September 6th marks the second birthdate for my husband, Hecky. It is the day six years ago that he was the recipient of a living donor liver transplant. Receiving a new liver gave him a second chance at life – an opportunity denied to many people who are on organ transplant lists. In celebration of his good fortune, Hecky honors two birthdays annually, Sept. 6th and Nov. 6th.
Hecky’s journey to receiving a new liver is one neither of us will ever forget. It began in January 2011 when he came home from work early complaining about what he thought were flu like symptoms and went to bed. In hindsight, I should have called the paramedics immediately because in the nearly forty years I have known Hecky, I can count on one hand the number of times he has ever come home early or mentioned not feeling well. He made light of his illness, but knowing the rarity of this occurrence, I followed him upstairs to make certain he was okay.

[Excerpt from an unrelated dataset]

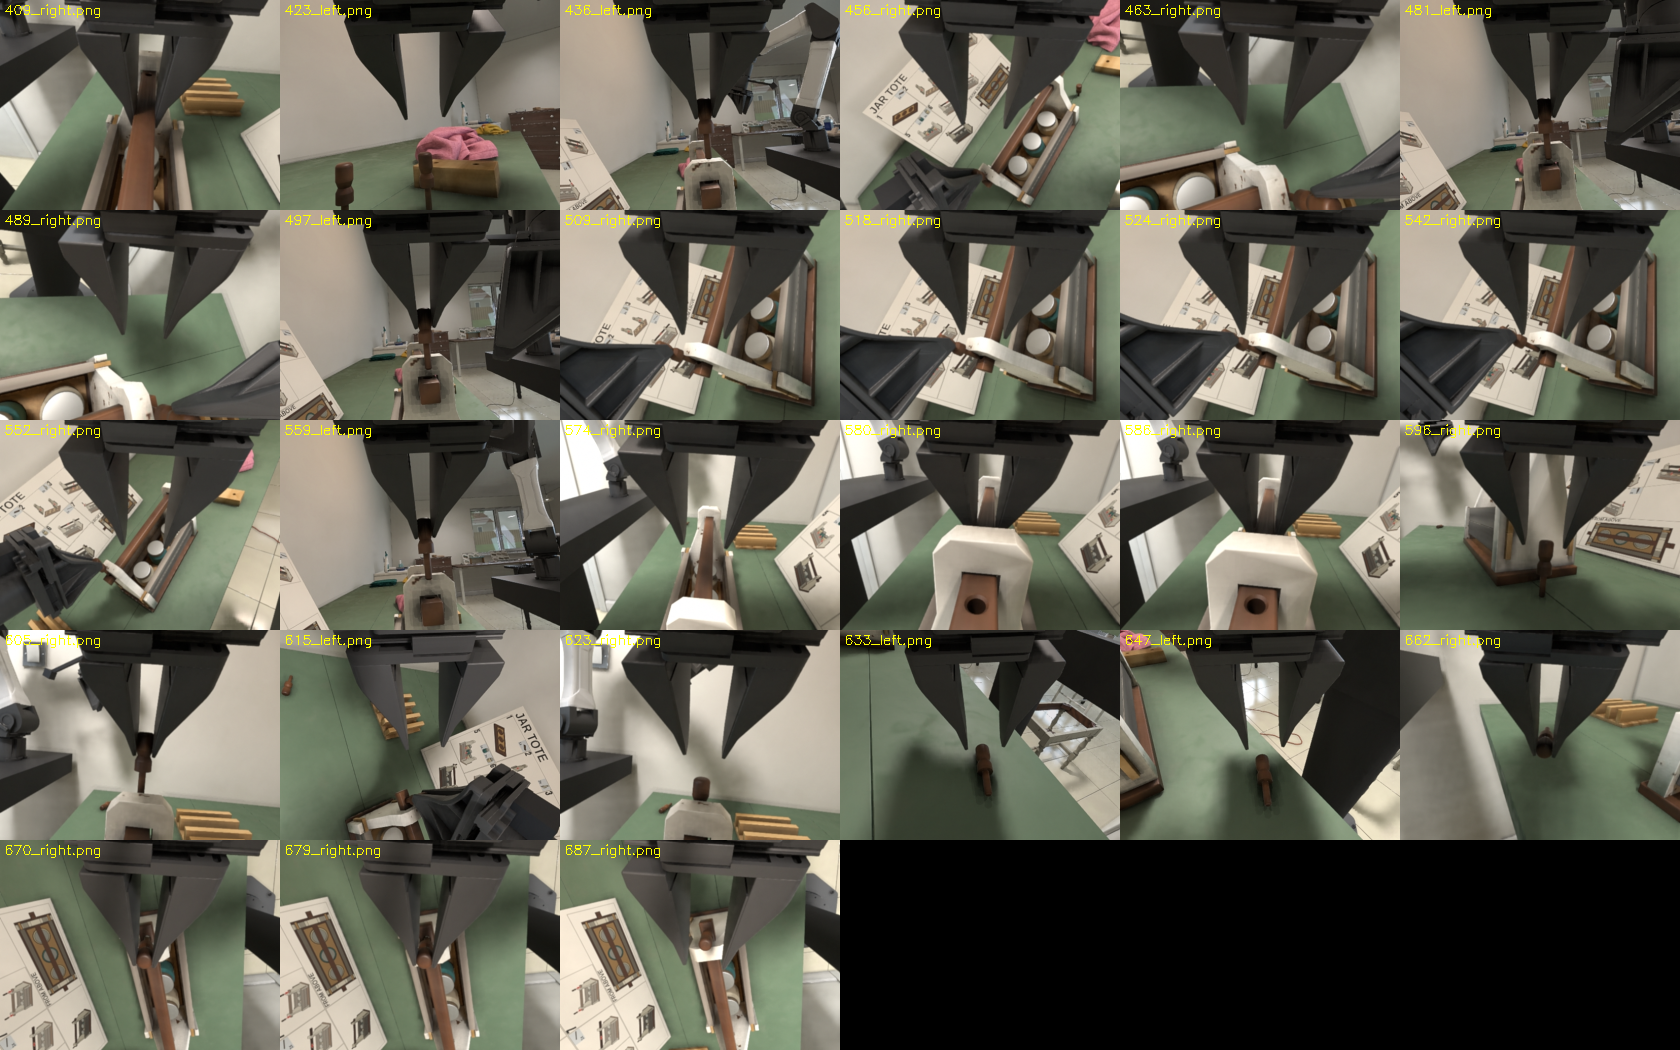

Walking into the bathroom I noticed blood specks on the tile floor. When I asked him if he had coughed up blood, he responded, ‘a little.’ Without hesitation, I told him we were going to see his doctor and the next morning, we did just that.
Arriving at his doctor’s office, the nurse gave us the first indication that something was seriously wrong. Usually a very jovial person, her demeanor became quite subdued when she took Hecky’s blood pressure and then told us that the doctor would be right in. His physician came in moments after her departure, dispensed with the usual pleasantries, and confirmed the nurse’s blood pressure readings. Turning to me, he asked if I could quickly drive to the nearest hospital emergency room or if I needed him to call an ambulance.
At the hospital, a series of tests determined that Hecky was in liver failure and that there were two large tumors on his liver. The diagnosis was grim; when questioned one doctor went so far as to say that people in my husband’s condition didn’t live much longer than six to seven months. I was shocked wondering how someone could appear to be fine one day and in danger of dying in a relatively short period of time the next.
Hecky never accepted the sobering diagnosis. His strong faith and natural optimism simply didn’t allow him to. He told one doctor that as long as his name wasn’t ‘Dr. God’ that he was going to be just fine. This unshakeable resolve saw him through the challenging nine months between his diagnosis, his initial ineligibility to receive a new liver, and finally being placed on the transplant list.
During those difficult months there were many days when Hecky’s life hung in the balance, but he hung on to his steadfast beliefs despite all the odds. His survival and recovery are still discussed among the staff at the transplant center. One of his doctors told me that just seeing how well Hecky recovered despite the initial diagnosis renewed her spirits when treating other severely ill liver cancer patients. I believe I witnessed a miracle.
Every September 6th I am reminded that we can’t have enough birthdays and I am grateful.